Bakteri, bersama-sama dengan jamur dan virus dapat menyebabkan banyak penyakit
kulit. Infeksi bakteri pada kulit yang sering dijumpai adalah pyoderma. Pyoderma adalah
infeksi kulit akibat bakteri. Infeksi kulit terjadi saat integritas permukaan kulit telah rusak.
Kulit mengalami maserasi akibat pemaparan kronis dari tempat yang lembab, kemudian
flora bakteri kulit berubah, sirkulasi di kulit rusak, dan terjadi kerusakan terhadap
kekebalan. Sebagian besar kasus pyoderma disebabkan oleh Staphylococcus
intermedius, juga dapat disebabkan oleh Pasteurella multocida. Kejadian pyoderma yang
dalam merupakan komplikasi dengan bakteri gram negatif seperti Escherichia coli,
Proteus sp, dan Pseudomonas sp.
Kemudian ada lagi pengertian lagi yang mengatakan bahwa Pioderma adalah infeksi kulit
yang disebabkan oleh staphylococcus aureus atau streptococcus beta hemoliticus.

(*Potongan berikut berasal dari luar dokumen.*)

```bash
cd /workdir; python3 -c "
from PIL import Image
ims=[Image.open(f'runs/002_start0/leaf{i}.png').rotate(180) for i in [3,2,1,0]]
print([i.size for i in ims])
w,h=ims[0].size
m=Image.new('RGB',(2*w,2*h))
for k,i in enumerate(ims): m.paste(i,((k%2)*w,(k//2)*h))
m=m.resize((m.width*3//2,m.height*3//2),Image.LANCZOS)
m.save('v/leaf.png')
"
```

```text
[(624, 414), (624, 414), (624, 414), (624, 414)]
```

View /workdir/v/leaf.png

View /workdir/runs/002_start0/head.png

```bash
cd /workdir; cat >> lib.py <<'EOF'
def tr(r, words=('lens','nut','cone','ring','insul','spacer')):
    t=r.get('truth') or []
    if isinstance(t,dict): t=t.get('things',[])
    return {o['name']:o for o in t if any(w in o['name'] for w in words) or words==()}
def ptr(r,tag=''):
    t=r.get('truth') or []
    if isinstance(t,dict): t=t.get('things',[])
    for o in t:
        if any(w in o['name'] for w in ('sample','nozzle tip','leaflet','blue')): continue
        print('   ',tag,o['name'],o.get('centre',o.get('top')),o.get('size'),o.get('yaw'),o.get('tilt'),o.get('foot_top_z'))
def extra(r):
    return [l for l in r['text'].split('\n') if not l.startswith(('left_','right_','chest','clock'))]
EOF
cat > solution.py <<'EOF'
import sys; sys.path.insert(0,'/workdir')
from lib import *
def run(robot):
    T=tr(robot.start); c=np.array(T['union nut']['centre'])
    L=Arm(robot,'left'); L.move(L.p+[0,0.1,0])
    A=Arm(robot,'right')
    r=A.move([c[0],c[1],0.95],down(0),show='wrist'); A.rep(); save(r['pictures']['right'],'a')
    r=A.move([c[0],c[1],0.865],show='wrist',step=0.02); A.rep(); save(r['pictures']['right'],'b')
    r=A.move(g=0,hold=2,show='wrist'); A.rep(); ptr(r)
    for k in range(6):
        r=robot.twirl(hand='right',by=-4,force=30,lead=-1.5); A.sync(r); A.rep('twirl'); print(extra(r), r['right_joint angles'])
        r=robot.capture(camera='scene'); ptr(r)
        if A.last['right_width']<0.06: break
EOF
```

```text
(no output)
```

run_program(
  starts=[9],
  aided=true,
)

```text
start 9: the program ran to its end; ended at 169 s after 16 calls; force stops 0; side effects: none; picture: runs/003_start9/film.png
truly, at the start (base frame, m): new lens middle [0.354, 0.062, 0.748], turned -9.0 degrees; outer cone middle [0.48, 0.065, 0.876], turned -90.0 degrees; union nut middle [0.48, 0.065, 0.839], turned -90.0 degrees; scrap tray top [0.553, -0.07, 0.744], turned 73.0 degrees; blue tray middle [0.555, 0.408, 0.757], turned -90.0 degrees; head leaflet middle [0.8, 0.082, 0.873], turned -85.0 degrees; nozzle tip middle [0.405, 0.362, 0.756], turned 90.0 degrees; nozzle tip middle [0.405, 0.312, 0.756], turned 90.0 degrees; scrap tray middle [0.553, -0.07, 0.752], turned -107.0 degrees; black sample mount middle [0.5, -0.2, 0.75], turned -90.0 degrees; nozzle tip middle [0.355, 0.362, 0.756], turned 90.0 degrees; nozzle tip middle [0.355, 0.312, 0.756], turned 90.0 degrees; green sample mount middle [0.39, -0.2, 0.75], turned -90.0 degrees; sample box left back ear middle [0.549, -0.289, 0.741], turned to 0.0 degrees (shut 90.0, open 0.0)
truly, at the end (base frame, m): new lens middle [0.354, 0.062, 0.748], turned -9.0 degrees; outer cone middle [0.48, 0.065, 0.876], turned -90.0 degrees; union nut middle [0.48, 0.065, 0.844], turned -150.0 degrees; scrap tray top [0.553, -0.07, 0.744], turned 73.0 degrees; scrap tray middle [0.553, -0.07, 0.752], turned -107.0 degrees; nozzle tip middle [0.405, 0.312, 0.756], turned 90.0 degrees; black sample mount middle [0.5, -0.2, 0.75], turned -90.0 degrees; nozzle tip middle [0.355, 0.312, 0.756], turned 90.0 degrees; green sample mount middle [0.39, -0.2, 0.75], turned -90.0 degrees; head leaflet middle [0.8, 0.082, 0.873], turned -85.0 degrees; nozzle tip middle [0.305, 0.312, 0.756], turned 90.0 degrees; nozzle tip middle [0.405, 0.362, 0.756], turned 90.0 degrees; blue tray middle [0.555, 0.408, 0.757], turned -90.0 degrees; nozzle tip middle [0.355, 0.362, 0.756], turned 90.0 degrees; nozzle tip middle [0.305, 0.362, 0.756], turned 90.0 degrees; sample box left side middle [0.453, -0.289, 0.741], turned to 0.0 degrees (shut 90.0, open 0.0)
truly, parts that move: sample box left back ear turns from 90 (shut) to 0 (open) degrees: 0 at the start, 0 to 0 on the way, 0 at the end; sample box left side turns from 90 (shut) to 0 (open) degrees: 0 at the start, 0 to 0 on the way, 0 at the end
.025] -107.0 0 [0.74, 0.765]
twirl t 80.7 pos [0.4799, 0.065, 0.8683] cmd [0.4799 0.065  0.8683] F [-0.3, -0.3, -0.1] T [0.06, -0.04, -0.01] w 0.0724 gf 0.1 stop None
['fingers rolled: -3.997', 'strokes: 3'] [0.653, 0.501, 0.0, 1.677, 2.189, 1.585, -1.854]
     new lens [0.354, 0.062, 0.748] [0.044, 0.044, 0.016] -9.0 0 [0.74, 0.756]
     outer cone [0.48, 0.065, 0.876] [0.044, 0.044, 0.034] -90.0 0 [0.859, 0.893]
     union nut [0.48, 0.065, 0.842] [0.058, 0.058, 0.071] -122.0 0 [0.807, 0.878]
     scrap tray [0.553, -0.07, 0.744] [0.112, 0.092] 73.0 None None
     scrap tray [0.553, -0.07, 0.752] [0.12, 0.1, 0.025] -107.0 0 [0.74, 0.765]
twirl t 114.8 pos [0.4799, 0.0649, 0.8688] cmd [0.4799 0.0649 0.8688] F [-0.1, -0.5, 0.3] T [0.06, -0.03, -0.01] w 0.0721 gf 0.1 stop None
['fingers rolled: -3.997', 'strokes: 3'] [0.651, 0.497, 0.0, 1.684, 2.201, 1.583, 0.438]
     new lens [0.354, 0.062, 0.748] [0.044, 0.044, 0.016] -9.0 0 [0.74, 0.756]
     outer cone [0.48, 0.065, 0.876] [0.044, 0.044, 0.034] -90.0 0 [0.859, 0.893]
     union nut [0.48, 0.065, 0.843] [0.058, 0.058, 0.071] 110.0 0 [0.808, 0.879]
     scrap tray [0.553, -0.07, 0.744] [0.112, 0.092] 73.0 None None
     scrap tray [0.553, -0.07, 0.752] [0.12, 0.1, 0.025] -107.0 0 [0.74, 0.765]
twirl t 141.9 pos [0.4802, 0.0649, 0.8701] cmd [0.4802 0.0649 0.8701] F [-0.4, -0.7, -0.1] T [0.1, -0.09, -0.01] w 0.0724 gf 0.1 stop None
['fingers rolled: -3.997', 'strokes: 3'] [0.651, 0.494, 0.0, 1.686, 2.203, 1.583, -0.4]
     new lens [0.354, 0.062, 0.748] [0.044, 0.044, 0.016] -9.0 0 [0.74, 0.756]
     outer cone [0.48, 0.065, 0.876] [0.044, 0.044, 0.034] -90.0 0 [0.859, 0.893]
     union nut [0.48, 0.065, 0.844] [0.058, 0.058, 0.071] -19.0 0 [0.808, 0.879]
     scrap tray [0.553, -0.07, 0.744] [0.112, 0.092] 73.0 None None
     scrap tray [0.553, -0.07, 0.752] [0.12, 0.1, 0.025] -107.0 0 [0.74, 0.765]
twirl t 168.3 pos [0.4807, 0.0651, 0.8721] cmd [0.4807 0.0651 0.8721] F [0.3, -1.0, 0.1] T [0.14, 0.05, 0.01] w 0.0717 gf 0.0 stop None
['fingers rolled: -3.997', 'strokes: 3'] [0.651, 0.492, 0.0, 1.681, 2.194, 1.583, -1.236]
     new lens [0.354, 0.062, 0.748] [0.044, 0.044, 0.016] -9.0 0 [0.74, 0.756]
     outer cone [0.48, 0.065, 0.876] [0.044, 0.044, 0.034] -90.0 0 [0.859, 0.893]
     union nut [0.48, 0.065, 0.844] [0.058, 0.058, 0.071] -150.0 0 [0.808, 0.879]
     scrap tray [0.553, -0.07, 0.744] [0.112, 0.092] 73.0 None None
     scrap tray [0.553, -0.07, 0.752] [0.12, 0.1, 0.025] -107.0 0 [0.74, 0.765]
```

Pioderma itu berasal dari kata pio dan derma. Pio berarti nanah, dan derma berarti kulit,
dengan kata lain artinya kulit bernanah. Nanah dalam pioderma berisi bakteri hidup dan
bisa menular. Pioderma yang merupakan infeksi bakteri pada kulit ini dapat bersifat
superficial (hanya sebatas di epidermis) atau profunda (lebih dalam mencapai dermis).
Pioderma adalah penyakit kulit yang disebabkan infeksi bakteri pada folikel (akar) rambut
di kulit yang disebabkan oleh bakteri staphylococcus. Jadi pioderma adalah terminologi
umum untuk penyakit-penyakit infeksi kulit yang disebabkan oleh kuman (bakteri),
terutama Streptococcus beta hemolyticus atau Staphylococcus aureus.
(Resnick SD. Staphylococcal and Streptococcal skin infections: Pyodermas and toxin-
mediated syndromes. In: Harper J, Oranje A, Prose N, editor. Textbook of pediatric
dermatology. Edisi 2. Oxford: Blackwell ScienceLtd:2006 .p.455-8.
Surabaya.200
Etiologi
Penyebab yang utama ialah Staphylococcus aureus dan Staphylococcus B hemolitikus.
Penyebab pioderma adalah infeksi bakteri pada folikel (akar) rambut di kulit, yang
disebabkan oleh bakteri misalnya Staphylococcus aureus yang merupakan sel-sel
berbentuk bola atau coccus Gram positif yang berpasangan berempat dan berkelompok.
Staphylococcus aureus merupakan bentuk koagulase positif, ini yang membedakannya
dari spesies lain, dan merupakan patogen utama bagi manusia. Pada Staphylococcus
koagulase negatif merupakan flora normal manusia. Staphylococcus menghasilkan
katalase yang membedakannya dengan streptococcus.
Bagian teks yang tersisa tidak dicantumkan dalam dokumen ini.